Aston Villa

101 Uses For An Emile Heskey [OK, Just A Top 5 To Get You Started]

With England set to endure their last World Cup with Emile William Ivanhoe Heskey, the striker should be beginning to think about where his future lies. Yes, he does have a couple more years of football ahead of him, even if it isn’t in the top-flight, but it’s never too early to think about how the transferable skills he has gained as a footballer could assist him in future job opportunities.

As any boisterous English publican will vehemently recollect, Emile has consistently exhibited that he has the dexterity of foot of an atrophic mule. So infamous is he for such frequent lapses in technique that defenders often oblige his attempt to control a pass by standing several yards in front of him so they can easily receive the ball from his inevitable misjudgement. Goalkeepers who often wince at the prospect of being one-on-one with a striker have many times been reassured by the appearance of the fella’s name on the team-sheet.

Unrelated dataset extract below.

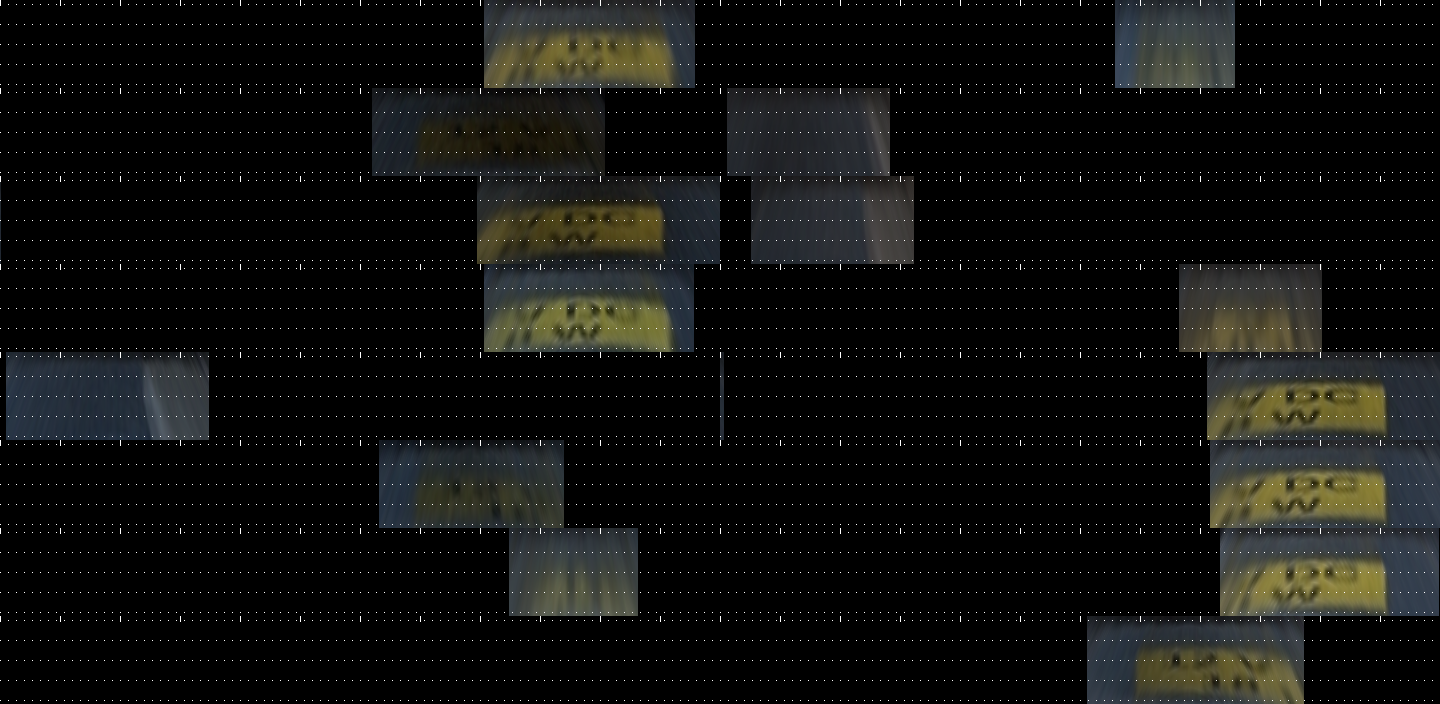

With that in mind, it’s imaginable that Heskey would be more than welcome to take up a position in a Belgian mill, turning the wheel, lurching towards the unattainable carrot, to grind the grain, and providing walks and curious amusement to small children.

In fairness, that’s probably not the most realistic option.

Another key area often highlighted is his miraculous ability to plummet to the ground at the drop of a hat. Although he’s clearly quite a bulky lad and, at 6ft 2in, not exactly miniscule, Emile often finds himself on his backside having been muscled off the ball by a player with all the physical attributes of a Yorkshire terrier. Yet, whereas many would see this as a downside, this is a skill that is definitely one of note outside the beautiful game.

Imagine the scene: the Prime Minister leaves 10 Downing Street for an appointment with the Russian Foreign Minister; before he can get into his nearby limousine, a gun shot is fired. Heskey, instinctively, falls to the ground, colliding with the minister on the way down, catching the bullet in his ballistic vest. Heskey as a bodyguard makes impeccable sense. Unless, the bullet manages to shove him out of the way that is.

Heskey is also often derided as being too sluggish, too immobile; a single ball-boy often covers more surface area of the pitch than the Aston Villa forward. That’s why he has the illusory title of the ‘link-up’ man, the guy that creates chances rather than scoring them. He basically stands there to nod or pass the ball to whoever is within proximity.

It’s feasible then that he may well return to the England set-up in four years time. Not in a playing capacity, obviously; but as Peter Crouch’s mug stand. Think about it. He has the appropriate height to save the delicate backbone of Crouch from severe discomfort and his seldom movement will prevent against breakages, or even spillages should Peter wish to rest his mug on Emile’s dome.

Or better yet, Heskey could take to Belgium after all as a scarecrow. The downside to that proposition though is that the forward isn’t exactly scary; Vinny Jones, he ain’t. In fact, the buzzards will probably feel sorry for him, forgive him for his downsides and buy him a pint. He may even get a sympathetic nod to join the birds’ international squad.